My experience is that no single tool exists at the moment to cover all of
these things. We will therefore have to identify a big bunch of existing
knowledge and tools, and plug them together in a useful way. We (and all the
implementers on this planet) will need a lot of help here, from many groups
of people who have been working on these tools for years. openEHR is
definitely one of these groups, IEEE, CEN, ISO, HL7 are others.

So, anybody who is willing to join in this, or already is on the way, is
very welcome. Should somebody be there already, we are happy to learn from
them, and tell everybody else. We will also do search activities to find
you. Its tooltime.

Sorry for being so long, I hope that this does not blast the bytes limit,
greetings from Vienna, and hope to see you soon, maybe in Istanbul,
Stefan Sauermann

Stefan Sauermann wrote:

Hello, especially to Tom and Segun,
Segun, thanks for your interest, if you are willing to join work on
connecting medical devices to health record systems using available
standards, then please contact me. We are looking for companies and groups
of users, and want to implement real clinical usecases over the next four
years. Everybody else who is interested in that, too.

Tom, if you say that archetypes are available in XML, then I guess you refer
to the archetype itself. It is good to know that this is available in XML as
well, and not only in ADL.
  
Archetypes have been available in XML for nearly 2 years I think by now.

What about instances? I know that transportation of instances in real life
has been demonstrated, but not by many, and the world still needs to be
tought that this really happens. The world being implementers in a wide
range of companies that are designing products, EHRs, medical devices, lab
machines, etc.
  
If you want to see some example XML, just go to
http://demo.oceanehr.com/EhrView14/ and login as guest/guest; then
choose a patient surname (US census data, so slightly anglo-centric
names); when you are on a patient, you can see in the lower right hand
corner a link to show the XML for the content. This is direct
template+archetype based content, straight from the EHR server. It is
what is wrapped up inside an EHR Extract.

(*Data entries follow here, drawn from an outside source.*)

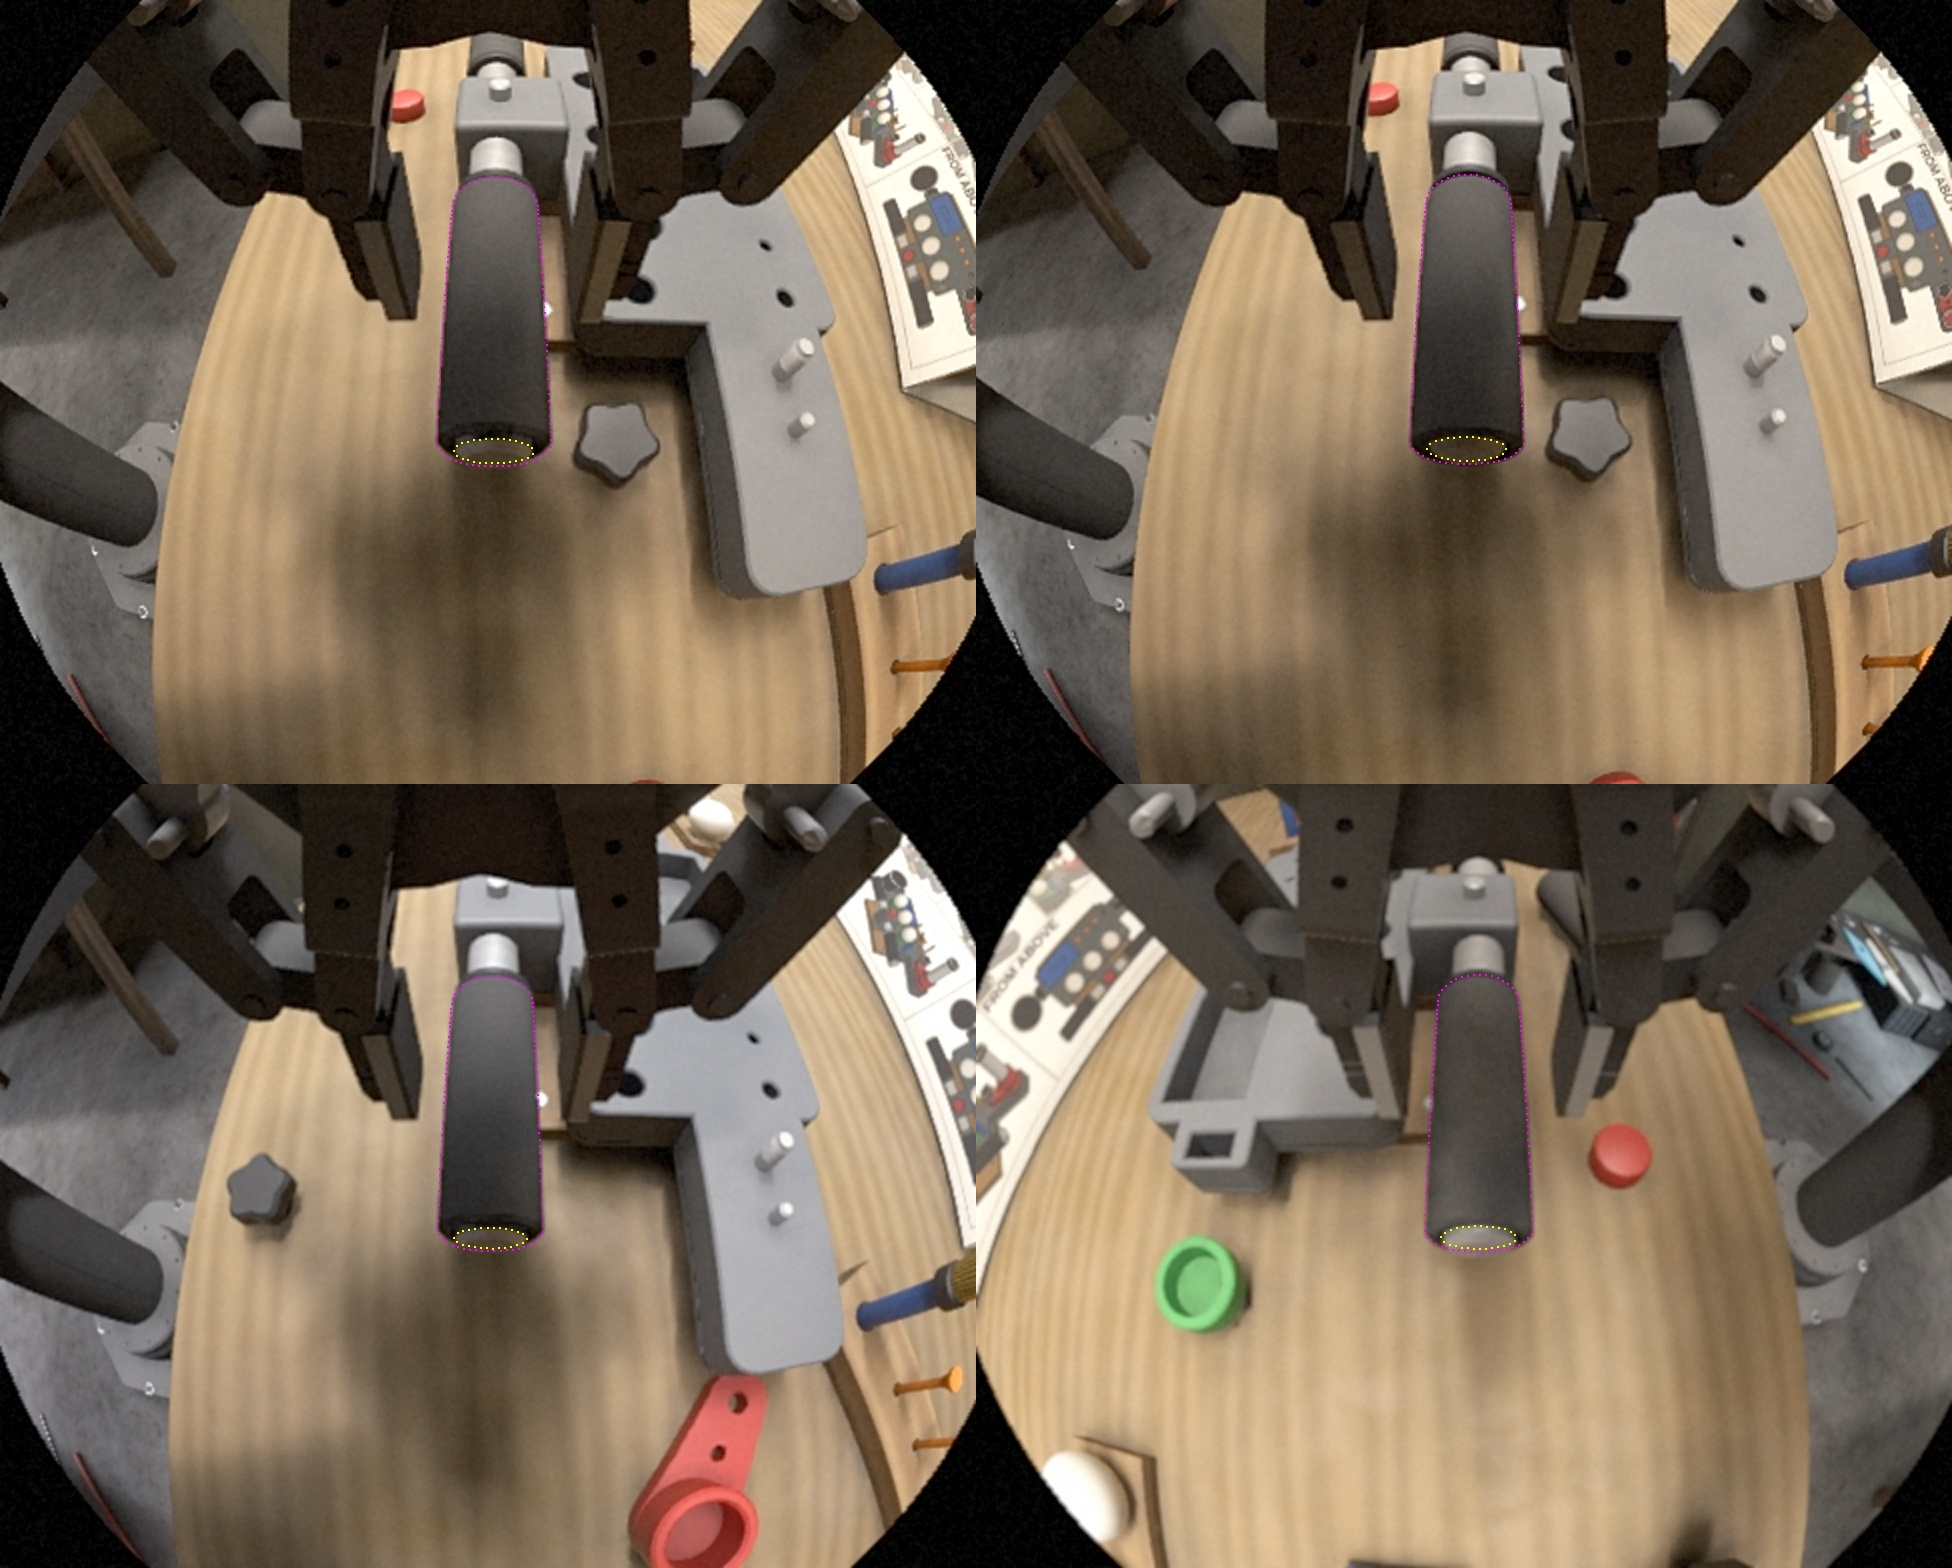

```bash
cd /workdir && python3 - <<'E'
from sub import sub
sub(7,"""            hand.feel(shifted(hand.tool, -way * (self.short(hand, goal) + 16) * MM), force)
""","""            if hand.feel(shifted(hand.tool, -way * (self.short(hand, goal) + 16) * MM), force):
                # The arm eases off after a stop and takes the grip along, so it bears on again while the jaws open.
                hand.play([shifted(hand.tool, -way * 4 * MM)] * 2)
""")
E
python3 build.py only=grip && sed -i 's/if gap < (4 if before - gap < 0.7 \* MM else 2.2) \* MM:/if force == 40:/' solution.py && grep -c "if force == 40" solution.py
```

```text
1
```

These implementers are very much focusing on transport formats. We veteran
standards heroes know that the transport formats of instances need to be
automatically derived from archetypes, and both XML and ASN.1 (and many
others) need to be available, and are available if you whom to ask exactly
how. I did ask Bernd Blobel, and he told me that I had to do a doctoral
thesis at his lab to exactly learn how. I myself am willing to go that far
in our research project (Bernd, sorry but I may eventually have to skip the
thesis part, but this will definitely be a heavy learning experience).
  
no need for a PhD to learn that; it is all implemented today. Well, I
don't know about ASN.1 - not sure if anyone needs archetypes in that
form, but if so, I presume the transform could be created.

The average implementer will not have the time. They still are firmly
convinced that a transport format worth its salt is handcrafted, and a
"reference model" is something for enlightened souls and philosophers. This
is the gap that I think needs to be addressed now. Tens of thousands of
implementers all over the planet have to learn the "new archetyped way" to
generate transport formats.
  
well, these people will of course have a long future ahead of them
spending vast amounts of time doing what can be done far better by a)
clinicians, who know he data, and b) software schema generators, that
can automatically generate message formats as just one kind of generated
output. Manually generated messages may be better for the personal
economics of such people, but it is not better for the economics of
healthcare providers, governments or any other larger scope.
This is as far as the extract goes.